The Imperial System used in UK also defines the same dimensions as the SI, but uses several different units: miles, feet, inches, stones, pounds, Fahrenheit degrees, etc.
In USA, the United States Customary System (also called USCS or USC) is a variant of the Imperial System that uses different units for fluids.
Since they define the same dimensions, conversions among these systems of units are possible
8th dimension: Angle; unit: Radian
There is an additional supplementary dimension in the SI, for angles. The SI committee has not yet fully agreed on the nature of this angular dimension, because it is considered dimensionless. However, it is required to represent Angular Velocity (rad/s), Angular Acceleration (rad/s2), Area Angle (m2st) and Power per Angle (W/st). Therefore we decided to incorporate it, treating angular units like normal base units. So we will consider eight base dimensions. The base unit for Angle is Radian (rad). There is also a derived unit for solid angle measurement, the Steradian (st), which corresponds to rad2.

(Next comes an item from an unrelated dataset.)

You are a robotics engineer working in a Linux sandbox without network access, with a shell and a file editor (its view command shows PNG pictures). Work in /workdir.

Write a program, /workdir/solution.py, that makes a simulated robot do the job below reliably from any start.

When dealing with real-world entities, models need to take into account the inability to know, estimate or measure with complete precision the value of any quantity.
For instance, in physical systems measurement uncertainty normally arises in partially observable and/or stochastic environments, or when the system properties are not directly measurable or accessible.
On other occasions estimations are needed because the exact values are too costly to measure, or simply because they are unknown—for example, the duration of a given task in a software process or the life of a battery.
Sometimes values are based on expert judgments and estimations. Such estimates normally feature ranges, or intervals, not exact values, which determine the possible lower and upper bounds for the exact values, or are given by a probability distribution that represents a range of its variation.
This is why, in general, a measurement result that determines the value of a quantity is only complete when it is accompanied by a statement of the associated uncertainty [15, 16].
---
The GUM framework also identifies two ways of evaluating the uncertainty of a measurement,
Type A evaluation of uncertainty: the knowledge about the quantity X is inferred from repeated measured values
Type B evaluation of uncertainty: the knowledge about the quantity x is inferred from scientific judgment or other information concerning the possible values of the quantity.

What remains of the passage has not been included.